I appreciate the narratives of the zombie takeover and all (I mean, Buffy is still one of my faves), but these days, I’m all about the gentle. I’m watching TV so mild that it’s like falling into a cloud of the unavailable TP. Mostly I’m sticking with home decorating shows, but I branch out into upscale real estate search programs and the program that stages houses for sale. What color do I choose? Blue or green? Oh, no, the conflict! I’ve been wondering if this television preference is because we’re all about nesting right now, so I like to see what other people are doing to their interiors? Or is it about examining the choices over which I have total control? Or something else? I’m not sure. But I’m loving the staging/purchasing/decorating home programs.
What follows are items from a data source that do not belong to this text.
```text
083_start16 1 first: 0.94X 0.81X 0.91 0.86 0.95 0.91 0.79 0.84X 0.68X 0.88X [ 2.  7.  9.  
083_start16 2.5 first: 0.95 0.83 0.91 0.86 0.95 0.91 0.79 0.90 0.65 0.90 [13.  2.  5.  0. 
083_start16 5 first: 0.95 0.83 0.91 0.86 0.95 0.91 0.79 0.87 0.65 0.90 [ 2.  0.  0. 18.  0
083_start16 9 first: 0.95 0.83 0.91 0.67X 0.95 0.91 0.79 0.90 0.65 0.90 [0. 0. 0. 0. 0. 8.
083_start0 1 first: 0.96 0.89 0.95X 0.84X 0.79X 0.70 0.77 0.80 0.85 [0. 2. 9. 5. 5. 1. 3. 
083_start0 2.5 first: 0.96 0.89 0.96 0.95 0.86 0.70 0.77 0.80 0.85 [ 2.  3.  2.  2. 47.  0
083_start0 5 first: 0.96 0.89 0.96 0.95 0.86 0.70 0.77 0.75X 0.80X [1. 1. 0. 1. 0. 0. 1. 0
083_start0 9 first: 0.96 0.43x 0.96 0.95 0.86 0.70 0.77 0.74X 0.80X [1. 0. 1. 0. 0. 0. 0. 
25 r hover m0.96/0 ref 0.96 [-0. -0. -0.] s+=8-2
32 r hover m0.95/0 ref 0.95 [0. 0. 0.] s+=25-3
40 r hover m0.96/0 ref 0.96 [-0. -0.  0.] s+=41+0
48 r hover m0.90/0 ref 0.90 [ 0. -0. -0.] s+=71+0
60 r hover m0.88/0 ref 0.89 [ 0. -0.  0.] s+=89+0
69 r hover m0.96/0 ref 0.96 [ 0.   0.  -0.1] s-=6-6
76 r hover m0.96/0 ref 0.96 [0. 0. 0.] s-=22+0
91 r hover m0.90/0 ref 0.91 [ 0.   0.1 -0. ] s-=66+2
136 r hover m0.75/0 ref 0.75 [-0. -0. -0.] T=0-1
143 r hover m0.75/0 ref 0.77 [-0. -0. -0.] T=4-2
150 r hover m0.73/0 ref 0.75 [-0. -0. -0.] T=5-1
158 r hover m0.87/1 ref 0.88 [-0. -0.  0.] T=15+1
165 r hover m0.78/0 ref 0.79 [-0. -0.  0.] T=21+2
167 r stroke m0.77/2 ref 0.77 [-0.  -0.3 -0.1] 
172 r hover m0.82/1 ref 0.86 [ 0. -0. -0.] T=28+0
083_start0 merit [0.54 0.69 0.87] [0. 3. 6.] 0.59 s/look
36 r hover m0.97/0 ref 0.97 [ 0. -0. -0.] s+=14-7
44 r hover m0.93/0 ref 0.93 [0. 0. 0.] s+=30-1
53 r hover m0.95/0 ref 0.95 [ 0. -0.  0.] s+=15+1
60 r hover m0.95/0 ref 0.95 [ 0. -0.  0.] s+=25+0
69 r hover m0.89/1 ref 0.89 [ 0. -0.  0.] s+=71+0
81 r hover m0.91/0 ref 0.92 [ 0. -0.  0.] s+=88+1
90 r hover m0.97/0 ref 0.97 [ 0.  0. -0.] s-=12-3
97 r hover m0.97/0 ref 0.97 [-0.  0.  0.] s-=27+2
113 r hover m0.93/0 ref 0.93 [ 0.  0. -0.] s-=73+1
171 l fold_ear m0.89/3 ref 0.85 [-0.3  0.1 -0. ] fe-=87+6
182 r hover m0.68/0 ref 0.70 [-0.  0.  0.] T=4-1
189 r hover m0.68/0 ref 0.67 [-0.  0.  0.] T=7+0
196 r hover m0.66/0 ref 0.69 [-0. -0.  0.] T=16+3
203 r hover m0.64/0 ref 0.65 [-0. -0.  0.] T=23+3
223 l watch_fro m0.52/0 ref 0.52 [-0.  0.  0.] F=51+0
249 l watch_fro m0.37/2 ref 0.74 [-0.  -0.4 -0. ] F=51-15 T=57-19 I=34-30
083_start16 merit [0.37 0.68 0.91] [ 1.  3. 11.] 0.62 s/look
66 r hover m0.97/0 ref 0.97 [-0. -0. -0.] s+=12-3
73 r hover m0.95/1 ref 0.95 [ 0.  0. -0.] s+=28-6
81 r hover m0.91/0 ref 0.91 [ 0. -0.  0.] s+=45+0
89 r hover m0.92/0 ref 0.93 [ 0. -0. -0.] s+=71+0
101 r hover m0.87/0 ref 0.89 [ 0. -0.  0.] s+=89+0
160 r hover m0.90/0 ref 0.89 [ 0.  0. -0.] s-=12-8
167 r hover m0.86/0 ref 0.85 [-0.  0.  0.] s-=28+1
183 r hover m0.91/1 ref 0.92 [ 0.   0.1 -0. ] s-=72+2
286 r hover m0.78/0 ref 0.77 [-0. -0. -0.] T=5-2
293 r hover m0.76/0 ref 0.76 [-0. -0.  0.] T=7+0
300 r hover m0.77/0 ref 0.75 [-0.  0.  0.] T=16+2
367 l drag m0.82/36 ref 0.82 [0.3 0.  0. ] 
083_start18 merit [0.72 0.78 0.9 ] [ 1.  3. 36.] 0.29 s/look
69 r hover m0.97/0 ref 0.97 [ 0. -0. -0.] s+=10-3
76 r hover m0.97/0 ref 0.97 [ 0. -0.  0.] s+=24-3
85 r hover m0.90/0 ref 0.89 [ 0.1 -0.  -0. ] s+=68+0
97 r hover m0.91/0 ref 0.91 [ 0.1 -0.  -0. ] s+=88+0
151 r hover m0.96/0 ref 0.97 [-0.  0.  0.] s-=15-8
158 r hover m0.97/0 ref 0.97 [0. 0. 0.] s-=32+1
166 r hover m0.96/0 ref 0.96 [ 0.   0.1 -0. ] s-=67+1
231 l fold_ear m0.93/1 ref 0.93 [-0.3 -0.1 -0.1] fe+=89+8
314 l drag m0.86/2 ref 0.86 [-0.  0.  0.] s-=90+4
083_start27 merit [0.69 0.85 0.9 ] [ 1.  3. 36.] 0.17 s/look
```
As for reading, I’m also for the gentle. I still like murder mysteries, as long as they don’t feature gruesome serial killers with women as tortured victims. However, I noticed today that gentle can be carried too far. I finished “The Undertaker’s Daughter,” which had generally good reviews. I enjoyed the setting and some of the narrative, but overall I found it boring. There’s a follow-up, and I have it and I might read it. Or perhaps there’s a decorating show I could watch on TV instead.